In 1988, immediately after her youngest child graduated from college, Thelma enrolled in the District of Columbia School of Law in Washington, D.C. She and her husband enrolled together, and earned their law degrees in 1991. They were both subsequently admitted to the Alaska Bar Association.

==Political career==
In the late 1960s in Anchorage, Alaska, Thelma Buchholdt became involved in politics as a member of the Ad Hoc Committee of Young Democrats. In 1969, she was selected to attend a conference titled "On the Future of Alaska", held by the Brookings Institution in Washington, D.C., in 1974, she was elected to the Alaska House Of Representatives.

She ran for the Anchorage School Board and lost in a surprisingly close race for a first-time candidate. George McGovern named her the Alaska coordinator for his 1972 presidential campaign. After her work on the McGovern campaign, in 1974 Thelma was elected to the Alaska House of Representatives as an Ad Hoc Democrat. She was subsequently re-elected to the Alaskan legislature in 1976, 1978, and 1980.

She was the first female Filipino American legislator in the United States of America.

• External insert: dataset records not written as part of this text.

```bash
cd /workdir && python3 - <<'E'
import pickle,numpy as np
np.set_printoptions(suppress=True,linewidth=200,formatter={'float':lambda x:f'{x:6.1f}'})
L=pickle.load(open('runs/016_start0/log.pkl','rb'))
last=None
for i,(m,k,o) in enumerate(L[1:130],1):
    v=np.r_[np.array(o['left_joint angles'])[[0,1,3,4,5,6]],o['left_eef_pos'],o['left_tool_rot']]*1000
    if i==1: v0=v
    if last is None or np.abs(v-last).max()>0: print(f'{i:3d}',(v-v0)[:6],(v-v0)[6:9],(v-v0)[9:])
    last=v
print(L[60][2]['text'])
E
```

She was also the first Filipino American elected to a United States legislative body by a constituency which was less than 3% Asian American and less than 1% Filipino American.

==Personal life==
She met her husband of 50 years, Jon Buchholdt (né Yorgason), while studying in Las Vegas. They raised four children, and she is survived by six grandchildren.

She was a member of the Alaska Bar Association, and practiced law as a member of the Buchholdt Law Offices, located in Anchorage.

She was the founder of the Filipino Heritage Council of Alaska, Inc., and coordinated its presentations of Filipino-Alaskan and Filipino cultural shows in Anchorage, Juneau, Kodiak, and Barrow, Alaska. She also coordinated the 1st Statewide Filipino Community Leadership Conference, held April 21 through 26, 1980 in Juneau, Alaska. A second Statewide Filipino Community Leadership Conference was held in 1981 in Anchorage, Alaska.

She was the founder of the Alaska chapter of the Filipino American National Historical Society, and she served as a trustee and officer of National FANHS. She was the first three-term national president of FANHS.

==Death and legacy==
Buchholdt died of pancreatic cancer on November 5, 2007, at her home in Anchorage.

November 10, 2007 was proclaimed Thelma Buchholdt Day by Alaska Governor Sarah Palin.

The Anchorage Municipal Assembly and Anchorage Mayor Mark Begich passed a joint resolution recognizing July 5, 2008 as Thelma Buchholdt Day "In Celebration of Thelma's Life Time Commitment to Public Service that Upholds Social Justice and the Great Values of Cultural Diversity and Respect for All Peoples."

Her life was one full of "firsts":
- she was a founder of the Boys and Girls Clubs of Alaska (1966)
- she was the first female to be elected President of the Filipino Community of Anchorage, Alaska, Inc. (1973)
- she was the first Asian American elected to the Alaska State Legislature (1974)
- she was the first Filipino American legislator in the United States, outside of Hawaii (1974)
- she was the first Philippine-born woman elected to serve in a United States legislature (1974)
- she founded and coordinated the Filipino Heritage Council of Alaska, Inc. (1975)
- she initiated funding (1980) and was a founder as well as the first president of the Asian Alaskan Cultural Center, the first cross-cultural center of its kind in Alaska (1983)
- she was the first Asian American elected to serve as President of the National Order of Women Legislators (1987)
- she founded the Alaska chapter of the Filipino American National Historical Society (1994)

In 2008, Thelma Buchholdt was awarded the James "Jim" Doogan Lifetime Achievement Award by the Alaska Democratic Party. On June 24, 2008, the City of Anchorage recognized July 5, 2008 as Thelma Buchholdt Day.

On March 6, 2009, she was inducted into the Alaska Women's Hall of Fame in recognition of her long-term, significant contribution to Alaska.

The "Thelma G. Buchholdt Picnic Shelter" was erected in 2010 at Woodland Park, near her Anchorage home.